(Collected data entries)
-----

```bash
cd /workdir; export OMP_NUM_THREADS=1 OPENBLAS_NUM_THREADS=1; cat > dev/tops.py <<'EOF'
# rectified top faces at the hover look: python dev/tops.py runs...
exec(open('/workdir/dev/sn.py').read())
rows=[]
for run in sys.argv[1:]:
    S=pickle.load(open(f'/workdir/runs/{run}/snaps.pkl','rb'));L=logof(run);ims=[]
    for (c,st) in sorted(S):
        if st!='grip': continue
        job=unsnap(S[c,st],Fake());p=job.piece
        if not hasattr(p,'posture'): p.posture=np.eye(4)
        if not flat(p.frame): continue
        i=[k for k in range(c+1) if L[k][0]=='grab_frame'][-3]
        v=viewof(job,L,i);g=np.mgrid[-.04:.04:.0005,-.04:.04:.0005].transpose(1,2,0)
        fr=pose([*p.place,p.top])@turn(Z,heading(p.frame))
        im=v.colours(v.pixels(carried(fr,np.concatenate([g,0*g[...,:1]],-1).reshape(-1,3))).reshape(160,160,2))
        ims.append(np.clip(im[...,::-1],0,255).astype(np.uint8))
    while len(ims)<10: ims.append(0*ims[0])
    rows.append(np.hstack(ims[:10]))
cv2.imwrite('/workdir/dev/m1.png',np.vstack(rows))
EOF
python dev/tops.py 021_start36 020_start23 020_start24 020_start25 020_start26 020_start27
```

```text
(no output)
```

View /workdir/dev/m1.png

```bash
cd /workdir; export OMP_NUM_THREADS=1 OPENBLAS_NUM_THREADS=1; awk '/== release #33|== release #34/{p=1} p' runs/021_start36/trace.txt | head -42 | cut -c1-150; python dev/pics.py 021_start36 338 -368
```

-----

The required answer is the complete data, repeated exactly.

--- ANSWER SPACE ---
```bash
cd /workdir; export OMP_NUM_THREADS=1 OPENBLAS_NUM_THREADS=1; cat > dev/tops.py <<'EOF'
# rectified top faces at the hover look: python dev/tops.py runs...
exec(open('/workdir/dev/sn.py').read())
rows=[]
for run in sys.argv[1:]:
    S=pickle.load(open(f'/workdir/runs/{run}/snaps.pkl','rb'));L=logof(run);ims=[]
    for (c,st) in sorted(S):
        if st!='grip': continue
        job=unsnap(S[c,st],Fake());p=job.piece
        if not hasattr(p,'posture'): p.posture=np.eye(4)
        if not flat(p.frame): continue
        i=[k for k in range(c+1) if L[k][0]=='grab_frame'][-3]
        v=viewof(job,L,i);g=np.mgrid[-.04:.04:.0005,-.04:.04:.0005].transpose(1,2,0)
        fr=pose([*p.place,p.top])@turn(Z,heading(p.frame))
        im=v.colours(v.pixels(carried(fr,np.concatenate([g,0*g[...,:1]],-1).reshape(-1,3))).reshape(160,160,2))
        ims.append(np.clip(im[...,::-1],0,255).astype(np.uint8))
    while len(ims)<10: ims.append(0*ims[0])
    rows.append(np.hstack(ims[:10]))
cv2.imwrite('/workdir/dev/m1.png',np.vstack(rows))
EOF
python dev/tops.py 021_start36 020_start23 020_start24 020_start25 020_start26 020_start27
```

```text
(no output)
```

View /workdir/dev/m1.png

```bash
cd /workdir; export OMP_NUM_THREADS=1 OPENBLAS_NUM_THREADS=1; awk '/== release #33|== release #34/{p=1} p' runs/021_start36/trace.txt | head -42 | cut -c1-150; python dev/pics.py 021_start36 338 -368
```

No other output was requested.